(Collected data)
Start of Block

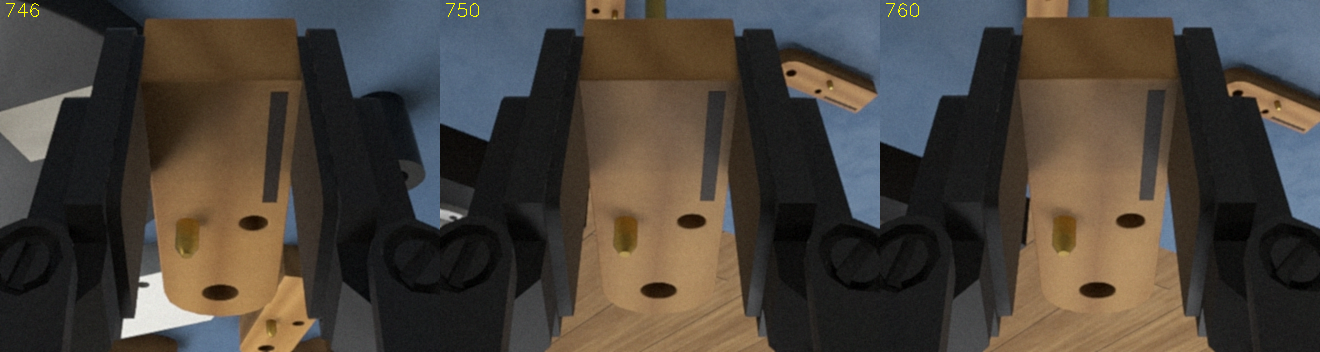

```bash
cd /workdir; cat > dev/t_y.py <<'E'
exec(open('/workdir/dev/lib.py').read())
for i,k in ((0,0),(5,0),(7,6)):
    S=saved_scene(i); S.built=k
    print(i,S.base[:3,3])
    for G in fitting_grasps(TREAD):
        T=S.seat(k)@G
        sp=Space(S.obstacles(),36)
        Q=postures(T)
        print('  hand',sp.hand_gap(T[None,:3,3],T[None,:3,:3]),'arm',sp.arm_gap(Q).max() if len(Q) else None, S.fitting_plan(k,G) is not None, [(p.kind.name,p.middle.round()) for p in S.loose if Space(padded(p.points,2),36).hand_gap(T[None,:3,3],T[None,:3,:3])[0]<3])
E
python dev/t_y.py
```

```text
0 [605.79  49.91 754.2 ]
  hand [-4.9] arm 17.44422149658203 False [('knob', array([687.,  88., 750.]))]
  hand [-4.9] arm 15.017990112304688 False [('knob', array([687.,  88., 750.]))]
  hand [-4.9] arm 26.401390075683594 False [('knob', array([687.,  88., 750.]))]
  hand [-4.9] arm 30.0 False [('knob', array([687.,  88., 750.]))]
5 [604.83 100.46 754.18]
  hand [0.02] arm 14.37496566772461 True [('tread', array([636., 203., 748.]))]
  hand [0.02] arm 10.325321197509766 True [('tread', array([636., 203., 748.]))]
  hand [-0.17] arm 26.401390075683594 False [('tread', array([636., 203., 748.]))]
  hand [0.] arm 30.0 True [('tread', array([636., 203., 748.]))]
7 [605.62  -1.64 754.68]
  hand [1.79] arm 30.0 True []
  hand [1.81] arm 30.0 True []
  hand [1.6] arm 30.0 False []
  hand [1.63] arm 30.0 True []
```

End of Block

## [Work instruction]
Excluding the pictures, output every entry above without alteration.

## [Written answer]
```bash
cd /workdir; cat > dev/t_y.py <<'E'
exec(open('/workdir/dev/lib.py').read())
for i,k in ((0,0),(5,0),(7,6)):
    S=saved_scene(i); S.built=k
    print(i,S.base[:3,3])
    for G in fitting_grasps(TREAD):
        T=S.seat(k)@G
        sp=Space(S.obstacles(),36)
        Q=postures(T)
        print('  hand',sp.hand_gap(T[None,:3,3],T[None,:3,:3]),'arm',sp.arm_gap(Q).max() if len(Q) else None, S.fitting_plan(k,G) is not None, [(p.kind.name,p.middle.round()) for p in S.loose if Space(padded(p.points,2),36).hand_gap(T[None,:3,3],T[None,:3,:3])[0]<3])
E
python dev/t_y.py
```

```text
0 [605.79  49.91 754.2 ]
  hand [-4.9] arm 17.44422149658203 False [('knob', array([687.,  88., 750.]))]
  hand [-4.9] arm 15.017990112304688 False [('knob', array([687.,  88., 750.]))]
  hand [-4.9] arm 26.401390075683594 False [('knob', array([687.,  88., 750.]))]
  hand [-4.9] arm 30.0 False [('knob', array([687.,  88., 750.]))]
5 [604.83 100.46 754.18]
  hand [0.02] arm 14.37496566772461 True [('tread', array([636., 203., 748.]))]
  hand [0.02] arm 10.325321197509766 True [('tread', array([636., 203., 748.]))]
  hand [-0.17] arm 26.401390075683594 False [('tread', array([636., 203., 748.]))]
  hand [0.] arm 30.0 True [('tread', array([636., 203., 748.]))]
7 [605.62  -1.64 754.68]
  hand [1.79] arm 30.0 True []
  hand [1.81] arm 30.0 True []
  hand [1.6] arm 30.0 False []
  hand [1.63] arm 30.0 True []
```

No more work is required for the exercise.